About uS…

Colin Ruel is a self-taught artist from the fishing village of Menemsha on the island of Martha's Vineyard. He can trace his family’s Island roots back to the settling of the island. Nettie Kent Ruel is a jeweler and the daughter of the painter Doug Kent and Lesley Eaton. Nettie was born and raised in West Tisbury. Nettie and Colin met on the Island in 2008 and married in Menemsha in 2014. They have two boys Razmus and Wyld.

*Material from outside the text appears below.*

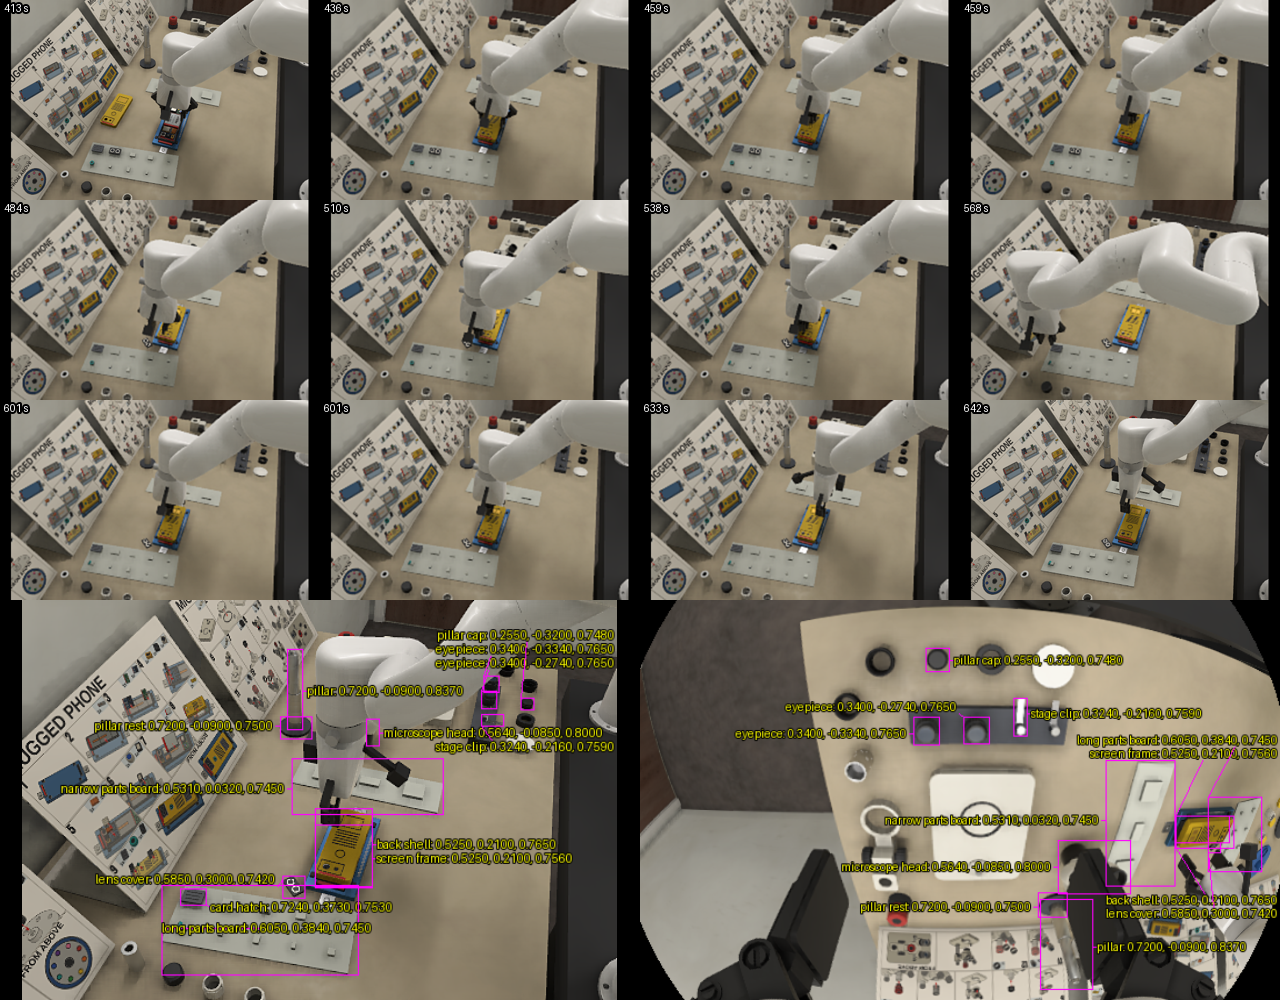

Colin is an avid fisherman and lover of the sea and natural world and his work reflects this. His work has evolved over the years from concert posters to geometric sigils, flowing shapes and color gradients to his current ethereal landscapes with stark narratives and aurastic portraits. He uses animals, people and objects as totems and symbols set amidst flowing loose color to carry the narrative in his vignette like paintings, Also prevalent in his work is his relationship to his island forbearers in particular his grandfather commercial fisherman Captain James D. Morgan who was a notable folk artist featured prevelantly in the Martha’s Vineyard Museum and whose exploits and stories helped form a kind of personal mythology for Colin.

Born and raised on the island of Martha’s Vineyard, Nettie Kent’s playground was the beach. Raised by a painter and a librarian, Kent’s bohemian upbringing nurtured her creative spirit and abilities, she could hold a paint brush before she could talk, swim before she could walk. Her free spirit eventually brought her to Hampshire College where she earned a degree in Fine Arts.During college Nettie traveled to Mexico to study mural painting and pottery, and Italy to learn fresco painting techniques.

Nettie made the move to New York City after graduation in 2002 to pursue her love of art. After 6 years working various freelance public art jobs and teaching art in schools Nettie came home to the Island to recharge and access her new found love of jewelry making. While working as a painter Nettie found herself moving beyond the two dimensional drawn towards an interest in metal work and sculpture. Untrained in metal smithing she sought out apprenticeships with leading jewelers in New York, and a love for handcrafted objects with stories to tell along with some self described ‘trial and error’ all combined in a perfect storm to inspire Nettie to start her own line in 2010 when she and Colin moved to Brooklyn together.

Colin and Nettie left the island and moved to Brooklyn in 2010 to pursue their art.

Colin found work as an artist assistant for the artist Holton Rower and on restoring some of Rowers grandfather, Alexander Calder’s work. He then worked as an art fabricated and restorer at alchemy paintworks, working on restoring and fabricating the sculptures of artists like Sol LeWitt, Anish Kapoor, Urs Fischer, Dan Colen and Takashi Murakami.

Nettie Kent has earned a cult following and loyal clientele that appreciates her organic forms, unique designs and her ethical approach to jewelry making that emphasizes sustainable design and sourcing recycled materials.

Nettie works with abandon - sketches give way to carving where she “just lets it happen” finding the piece as it unfolds itself from the wax she carves. Working texture into her designs, Kent says, “the process brings me back to my roots as a painter.”

Nettie continues to be inspired by her years in a Brooklyn as well as her year round life on Martha’s Vineyard. From lapis and gold necklaces to silver and brass cuffs, her beautiful inspired pieces seamlessly juxtaposes the two world she inhabits, the urban and the seashore.

Nettie and Colin returned to the island full time in 2016 to have and raise their first son Razmus and to be back amongst family and nature. Colin showed at The Field Gallery and Granary gallery for 6 years until 2019 when they took over what had been his Great Grandfather Clarence's garage for his Model-A ford. Later in the 1970s it was taken over by Colins Grandmother Roberta Morgan as The Harbor Craft Shop. Roberta sold her crafts dresses and beach plum Jelly along with the her husbands intricately carved weathervanes and the collaborative paintings that James would draw and Roberta would paint. Roberta decided to retire from the shop in 2019 at 90. Colin and Nettie decided to turn it into The Ruel Gallery featuring Colins paintings Netties jewelry and Robertas beach plum jelly Roberta stops by most days and sits on the porch to chat.